A few years ago a friend and I decided to have a market stall at a Country market in a nearby town...they supply the dinky little stalls with blue and white striped awnings and it was held in a sheltered courtyard...
Becky keeps about six Alpacas...stupid creatures who hiss and spit and curl their lips up...she has them shorn twice yearly and then cards, spins and knits the resultant wool into sweaters and cardigans...the yarn is very soft and isn't itchy in the way pure sheep's wool can be.
I'd been making plaited rag rugs and growing a wide variety of herbs, both medicinal and culinary...had a few plants used for dyeing as well.
Our little stall attracted much attention...but the first time we went we sold nothing at all...plenty of interest but no sales. The second week we fared little better...I sold a couple of pots of curly parsley to someone who'd really wanted flat leaf...Becky sold a pair of child's mittens.
By the third week Becky had stuffed her spinning wheel into the back of her car along with a basket of wool...and she made up a board with photos of the gormless Alpacas with their undershot bottom jaws...I'd printed out basic leaflets describing the history of rag rugs...
The first customer picked up one of my rugs and asked what were they used for...then she turned to Becky spinning away like a woman possessed and asked her...Isn't it less trouble to buy a jumper from Heaton's? These are very pricey, she announced...I beat a hasty retreat to the coffee shop for two take-out Cappuccino's...
When I came back the woman had gone and Becky was still spinning furiously...the next one asked what would she be doing with a pot of Sage...you could make stuffing I said brightly ...but I always buy the packet stuffing she answered...well you could add some fresh Sage next time? Why-ever would I be wanting to do that she said...

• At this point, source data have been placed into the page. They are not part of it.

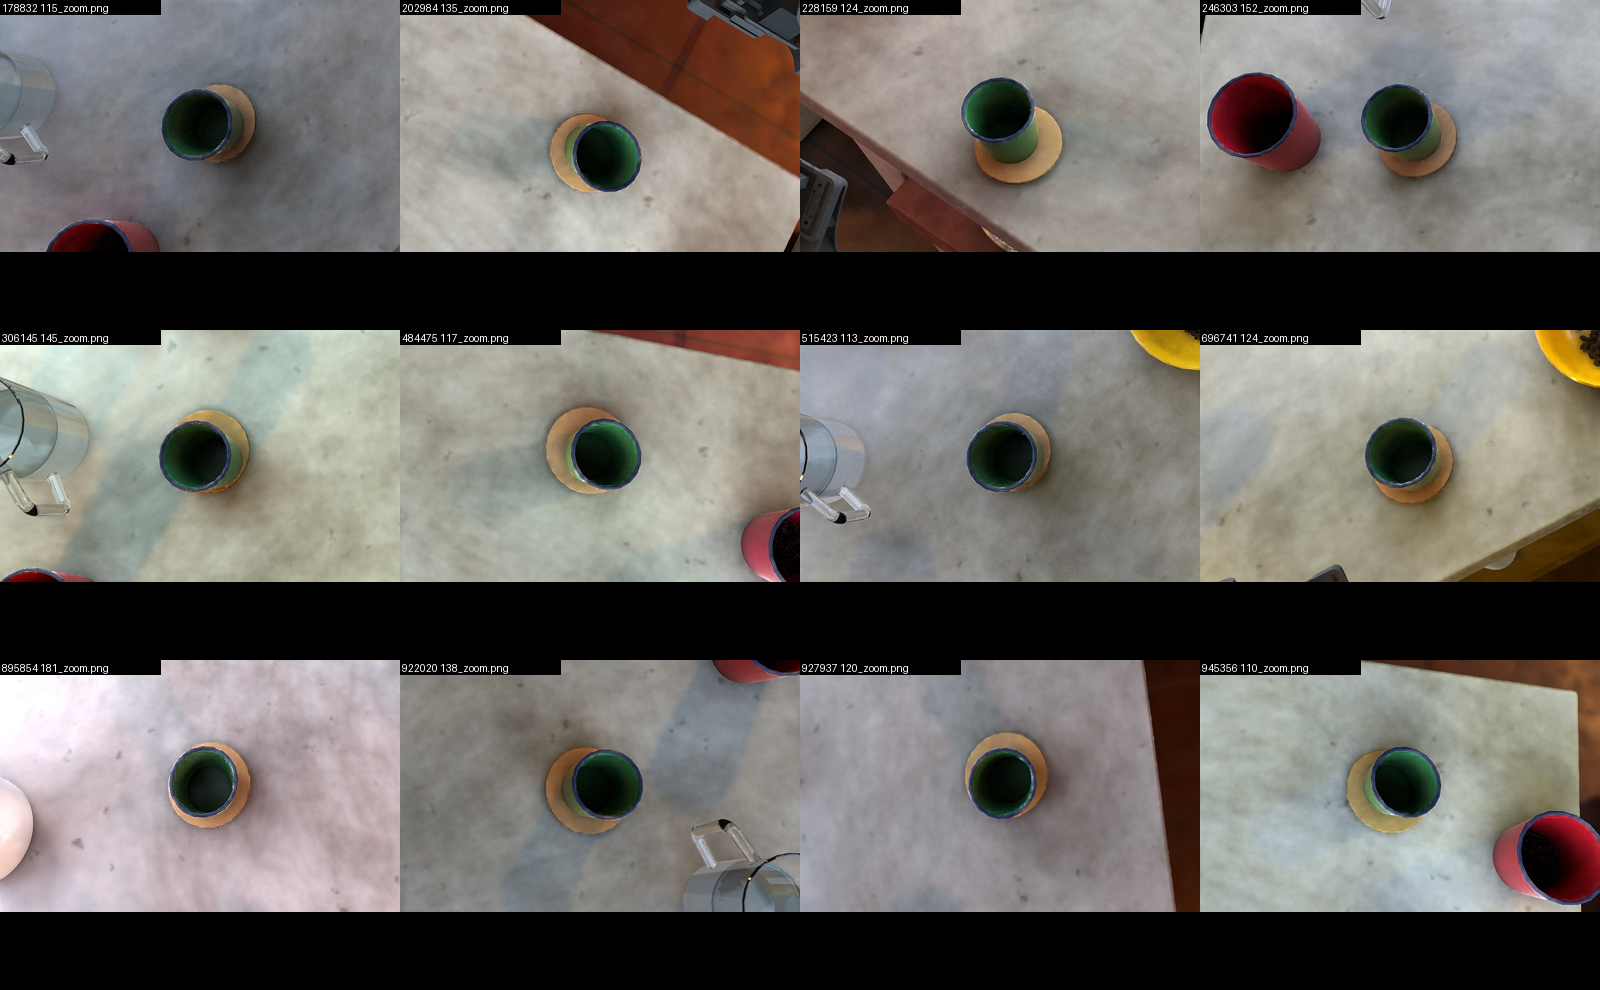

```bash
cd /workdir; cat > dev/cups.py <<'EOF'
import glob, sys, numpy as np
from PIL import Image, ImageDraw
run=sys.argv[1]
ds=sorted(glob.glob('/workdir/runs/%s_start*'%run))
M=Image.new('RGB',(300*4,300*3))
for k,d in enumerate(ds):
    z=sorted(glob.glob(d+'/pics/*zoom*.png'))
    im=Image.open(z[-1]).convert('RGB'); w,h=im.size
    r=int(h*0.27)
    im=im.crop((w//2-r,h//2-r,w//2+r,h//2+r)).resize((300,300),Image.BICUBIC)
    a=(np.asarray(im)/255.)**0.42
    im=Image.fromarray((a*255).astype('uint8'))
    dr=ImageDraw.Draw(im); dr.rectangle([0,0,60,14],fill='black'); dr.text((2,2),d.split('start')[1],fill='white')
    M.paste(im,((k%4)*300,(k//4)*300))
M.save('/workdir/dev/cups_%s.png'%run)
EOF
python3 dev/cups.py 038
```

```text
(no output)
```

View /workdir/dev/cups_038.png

We sat down and made a roll-up and drank our coffee and the Silversmith who had the stall opposite ours came and asked if we'd made any actual money yet and we had to confess we hadn't...he said the people who were looking at his goods were saying they could buy cheaper in the high street and he'd told the last person who had said that that she was a Philistine and she'd thought it a compliment and had said...Thank you.
Just before lunch that day I actually sold a rug and spent the cash on visiting the Tarot reader who'd set herself up in a corner...she was un-unnervingly accurate and scared me silly.
We persisted...we began in the March and finally admitted defeat by June...Becky had sold about half a dozen sweaters and I'd sold four rugs and some herbs. We were both dark brown from the sun and as thin as rakes from all the work we were putting into making stuff...we'd learned to be polite when we felt like being very rude indeed and many people went away with having had a go on the spinning wheel and with written instructions of how to use Dyers Camomile...
It's hard to understand the Irish psyche sometimes...the inner dread they have of anything 'handmade' because handmade means poverty...the remembrance of a Grandmother spinning wool to be sold on to contribute to the family income...rag rugs were for the middle classes for it was only they who had scraps of fabric and old clothes to be used...the poorer people wore their clothes until they quite literally fell to pieces...there was nothing left to make a warm rug for your feet.
Dyeing wool in pretty colours from plants gleaned from the fields and hedges was beyond the poor...that was a luxury again confined to those who owned shops and 'pubs, the village school master and those like them...not to the cottagers.
My attempts to sell small clay pots of Coriander and Basil to women who recalled a childhood of eating bread and cabbage and potatoes was bound to fail...they'd much prefer to buy a packet of some flavouring for the Shepherds pie from the supermarket...that very act of buying shows they've risen above the poverty of their childhoods.
I still make rag rugs from duvet covers and sheets bought for pennies from Charity shops...Becky still knits and spins the Alpaca fleece...she knits for her grandchildren and her daughters...soft sweaters made with love and care.
You can't buy that quality in Penneys.